Introduction
Introduction Statistics Contact Development Disclaimer Help
# taz.de -- Grünen-Chefin Claudia Roth: "Wir sind jetzt der Hauptgegner"
> Vor dem Parteitag in Freiburg: Für viele Grüne, vor allem Jüngere, sei
> die "Gegnerschaft auf Augenhöhe" mit der CDU eine ganz neue Erfahrung,
> sagt Grünen-Chefin Roth im taz-Interview.
Bild: Will sich mit CDU und FDP streiten: Grünen-Chefin Claudia Roth.

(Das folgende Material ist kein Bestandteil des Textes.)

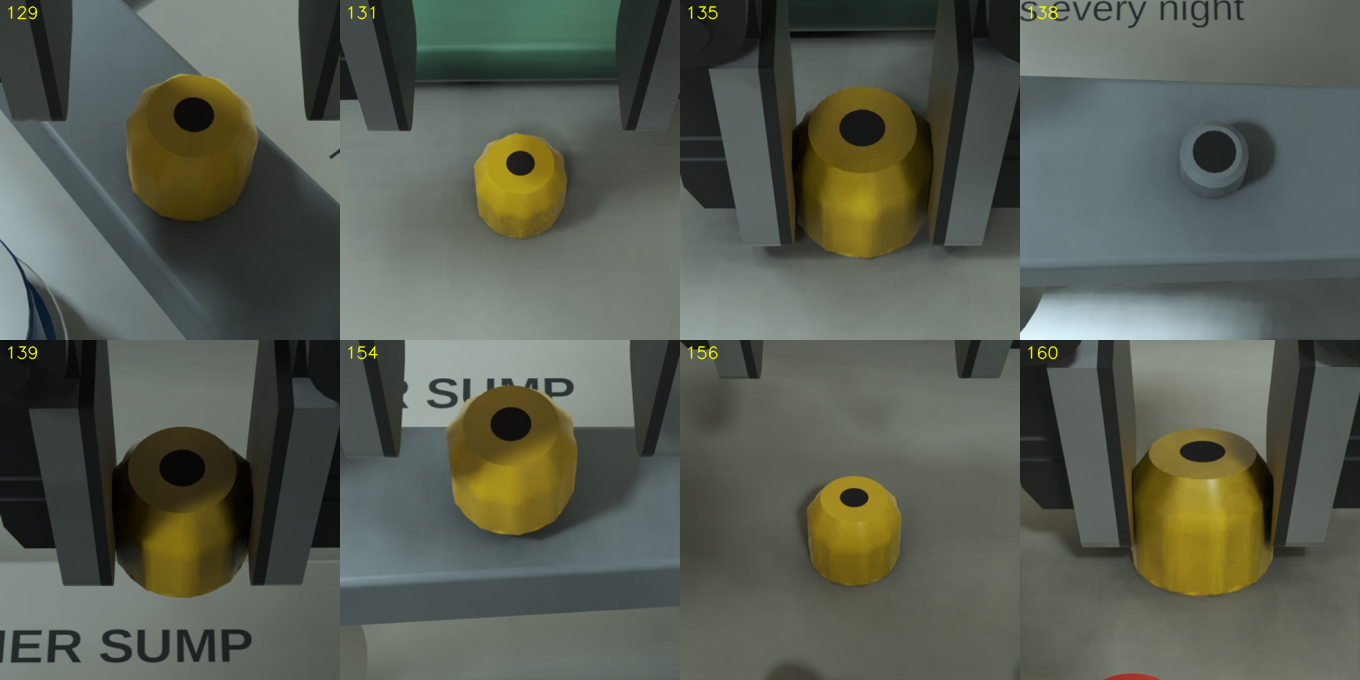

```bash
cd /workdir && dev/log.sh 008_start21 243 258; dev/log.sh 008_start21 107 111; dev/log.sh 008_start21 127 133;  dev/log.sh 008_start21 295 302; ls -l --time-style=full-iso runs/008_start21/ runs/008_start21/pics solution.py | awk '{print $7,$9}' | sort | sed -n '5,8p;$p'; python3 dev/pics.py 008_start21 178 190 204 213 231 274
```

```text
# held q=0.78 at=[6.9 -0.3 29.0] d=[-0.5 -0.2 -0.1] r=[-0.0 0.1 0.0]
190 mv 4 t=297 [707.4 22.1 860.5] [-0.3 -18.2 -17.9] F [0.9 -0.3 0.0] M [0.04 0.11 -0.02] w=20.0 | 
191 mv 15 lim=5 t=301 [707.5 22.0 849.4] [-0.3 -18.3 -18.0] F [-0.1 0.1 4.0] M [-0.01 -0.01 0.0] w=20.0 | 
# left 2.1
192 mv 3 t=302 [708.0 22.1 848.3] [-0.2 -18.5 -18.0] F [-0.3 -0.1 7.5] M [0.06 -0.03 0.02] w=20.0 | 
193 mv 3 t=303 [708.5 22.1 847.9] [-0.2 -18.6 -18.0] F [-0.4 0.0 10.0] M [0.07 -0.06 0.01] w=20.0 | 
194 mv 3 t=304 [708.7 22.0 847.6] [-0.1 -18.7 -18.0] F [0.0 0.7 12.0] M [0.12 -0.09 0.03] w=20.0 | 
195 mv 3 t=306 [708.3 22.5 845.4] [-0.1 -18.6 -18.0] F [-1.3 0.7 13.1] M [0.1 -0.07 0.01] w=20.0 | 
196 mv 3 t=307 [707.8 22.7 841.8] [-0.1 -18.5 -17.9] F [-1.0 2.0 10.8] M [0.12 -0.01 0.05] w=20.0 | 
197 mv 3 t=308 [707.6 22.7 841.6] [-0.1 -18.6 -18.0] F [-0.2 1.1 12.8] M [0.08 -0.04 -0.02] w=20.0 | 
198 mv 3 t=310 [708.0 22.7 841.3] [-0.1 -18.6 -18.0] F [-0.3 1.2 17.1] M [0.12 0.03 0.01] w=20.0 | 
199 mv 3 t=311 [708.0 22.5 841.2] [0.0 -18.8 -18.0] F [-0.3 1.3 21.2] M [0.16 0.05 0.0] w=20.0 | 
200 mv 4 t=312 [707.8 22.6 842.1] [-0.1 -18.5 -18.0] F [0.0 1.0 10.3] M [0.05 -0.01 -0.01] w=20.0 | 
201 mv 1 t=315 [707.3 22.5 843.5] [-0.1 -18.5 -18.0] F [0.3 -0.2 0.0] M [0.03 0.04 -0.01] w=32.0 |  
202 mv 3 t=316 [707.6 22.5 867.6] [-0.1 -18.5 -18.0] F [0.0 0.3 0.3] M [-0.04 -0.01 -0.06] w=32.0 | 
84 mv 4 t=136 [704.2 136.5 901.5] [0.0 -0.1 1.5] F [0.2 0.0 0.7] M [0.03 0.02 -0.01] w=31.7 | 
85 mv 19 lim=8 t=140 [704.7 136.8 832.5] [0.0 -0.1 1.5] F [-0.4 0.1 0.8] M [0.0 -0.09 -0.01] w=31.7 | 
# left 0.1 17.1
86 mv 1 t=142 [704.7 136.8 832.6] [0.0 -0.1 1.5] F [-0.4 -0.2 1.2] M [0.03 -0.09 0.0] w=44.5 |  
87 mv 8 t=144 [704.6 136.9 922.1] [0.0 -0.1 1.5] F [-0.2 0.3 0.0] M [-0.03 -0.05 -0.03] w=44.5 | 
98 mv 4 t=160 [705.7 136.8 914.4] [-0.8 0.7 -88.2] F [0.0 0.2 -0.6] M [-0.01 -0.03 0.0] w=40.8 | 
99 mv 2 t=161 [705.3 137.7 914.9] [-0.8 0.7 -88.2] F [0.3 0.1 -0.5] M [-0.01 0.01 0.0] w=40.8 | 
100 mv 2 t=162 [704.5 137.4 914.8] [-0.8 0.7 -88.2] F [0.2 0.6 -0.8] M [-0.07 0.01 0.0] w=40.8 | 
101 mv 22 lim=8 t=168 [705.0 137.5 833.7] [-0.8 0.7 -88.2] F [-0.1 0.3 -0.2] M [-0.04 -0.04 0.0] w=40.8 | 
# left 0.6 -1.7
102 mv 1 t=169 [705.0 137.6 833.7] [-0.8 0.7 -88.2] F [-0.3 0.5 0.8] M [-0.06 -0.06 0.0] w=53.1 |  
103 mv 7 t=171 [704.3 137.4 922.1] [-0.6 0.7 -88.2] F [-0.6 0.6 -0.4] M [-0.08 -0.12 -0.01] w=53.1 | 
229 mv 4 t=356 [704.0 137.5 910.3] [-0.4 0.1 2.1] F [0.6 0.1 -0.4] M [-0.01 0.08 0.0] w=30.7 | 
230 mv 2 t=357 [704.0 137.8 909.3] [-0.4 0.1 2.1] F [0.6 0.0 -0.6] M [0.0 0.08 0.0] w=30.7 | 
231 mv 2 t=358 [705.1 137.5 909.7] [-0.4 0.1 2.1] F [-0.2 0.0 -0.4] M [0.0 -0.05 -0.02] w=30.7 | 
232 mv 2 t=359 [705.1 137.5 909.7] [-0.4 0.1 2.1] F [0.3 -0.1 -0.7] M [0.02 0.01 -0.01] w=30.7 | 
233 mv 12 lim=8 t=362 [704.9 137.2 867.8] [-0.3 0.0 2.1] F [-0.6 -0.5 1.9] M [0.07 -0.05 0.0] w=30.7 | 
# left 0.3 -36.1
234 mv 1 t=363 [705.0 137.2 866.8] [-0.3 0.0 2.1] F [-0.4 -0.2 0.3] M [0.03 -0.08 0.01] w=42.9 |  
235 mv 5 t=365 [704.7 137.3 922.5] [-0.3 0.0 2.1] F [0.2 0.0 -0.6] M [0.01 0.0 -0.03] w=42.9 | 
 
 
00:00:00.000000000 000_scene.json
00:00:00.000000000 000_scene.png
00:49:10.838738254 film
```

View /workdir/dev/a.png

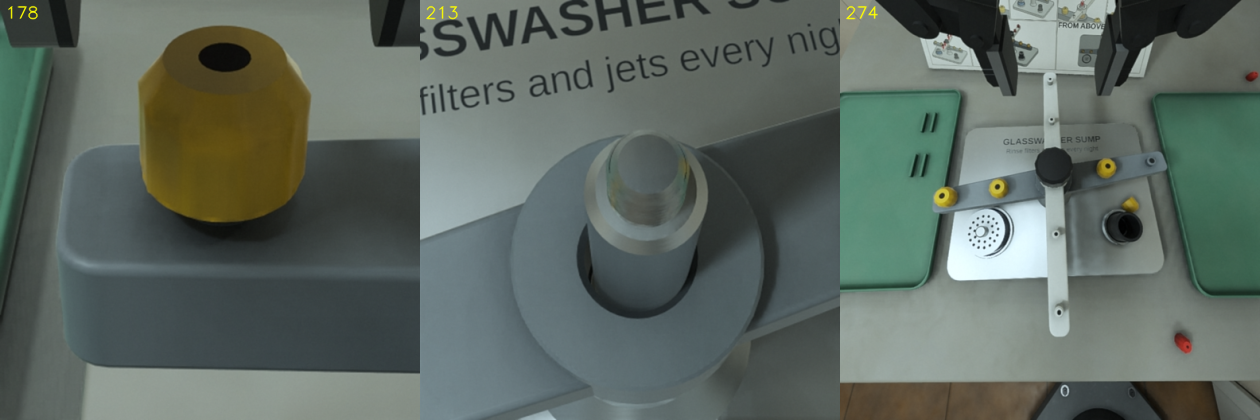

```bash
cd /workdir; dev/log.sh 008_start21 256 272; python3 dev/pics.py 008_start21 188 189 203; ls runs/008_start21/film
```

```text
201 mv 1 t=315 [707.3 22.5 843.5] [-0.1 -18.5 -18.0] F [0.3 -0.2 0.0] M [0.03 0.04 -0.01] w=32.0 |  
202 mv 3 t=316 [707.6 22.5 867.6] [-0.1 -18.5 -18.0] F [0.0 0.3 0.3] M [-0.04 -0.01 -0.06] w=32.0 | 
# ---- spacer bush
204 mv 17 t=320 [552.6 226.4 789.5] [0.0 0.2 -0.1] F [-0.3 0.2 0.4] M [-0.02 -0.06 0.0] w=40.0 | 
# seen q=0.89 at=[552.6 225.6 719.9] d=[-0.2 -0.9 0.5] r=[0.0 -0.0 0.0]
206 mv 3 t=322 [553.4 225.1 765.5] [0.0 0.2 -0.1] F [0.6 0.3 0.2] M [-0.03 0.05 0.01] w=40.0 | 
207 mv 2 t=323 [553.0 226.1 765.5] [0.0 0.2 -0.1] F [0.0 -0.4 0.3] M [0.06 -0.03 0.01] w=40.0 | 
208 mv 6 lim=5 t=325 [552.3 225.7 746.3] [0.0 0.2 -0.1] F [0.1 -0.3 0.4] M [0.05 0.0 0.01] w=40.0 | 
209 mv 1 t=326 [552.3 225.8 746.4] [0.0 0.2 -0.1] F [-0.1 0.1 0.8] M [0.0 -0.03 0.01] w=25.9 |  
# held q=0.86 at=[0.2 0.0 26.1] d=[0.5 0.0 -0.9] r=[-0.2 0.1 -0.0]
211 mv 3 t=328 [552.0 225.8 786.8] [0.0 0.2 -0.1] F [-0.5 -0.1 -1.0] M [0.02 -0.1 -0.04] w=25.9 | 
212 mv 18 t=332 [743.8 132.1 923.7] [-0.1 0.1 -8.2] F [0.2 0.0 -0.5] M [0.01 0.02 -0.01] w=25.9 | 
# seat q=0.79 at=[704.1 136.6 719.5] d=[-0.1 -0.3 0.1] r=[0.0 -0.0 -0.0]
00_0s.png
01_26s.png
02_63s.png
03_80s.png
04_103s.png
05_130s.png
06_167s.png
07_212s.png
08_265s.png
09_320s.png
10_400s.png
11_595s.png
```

taz: Frau Roth, nach dem Hype um die Grünen setzt nun Kritik ein, die
Partei sei überschätzt. Sehnen Sie sich schon nach niedrigeren
Umfragewerten?
Claudia Roth: Ach was. Ich weiß, eine Stimmung ist etwas anderes als
Stimmen am Wahltag. Aber ich freue mich über das wachsende Vertrauen in uns
und die Offenheit für unsere Konzepte.
Die Kanzlerin bezeichnet das als Zeichen der Beliebigkeit.
Wir sind jetzt Hauptgegner von CDU und Frau Merkel. Für viele Grüne, vor
allem Jüngere, ist das eine neue Erfahrung. Einerseits ehrt uns das, denn
es bedeutet Gegnerschaft auf Augenhöhe. Andererseits wird es jetzt auch
hart: Es wird Schläge unter die Gürtellinie geben und den Versuch, uns
Klischees anzuhängen: "1-Themen-Partei", "Wohlfühlpartei". Das werden wir
uns nicht andichten lassen, schon gar nicht von einer Kanzlerin, die aus
blanker Verzweiflung große Werbeanzeigen für ihre Politik schalten muss.
Ihr Parteitag soll ein Konzept zur "Bürgerversicherung" beschließen. SPD
und Linke fordern Ähnliches. Vergrößert das Ihre Distanz zur Union?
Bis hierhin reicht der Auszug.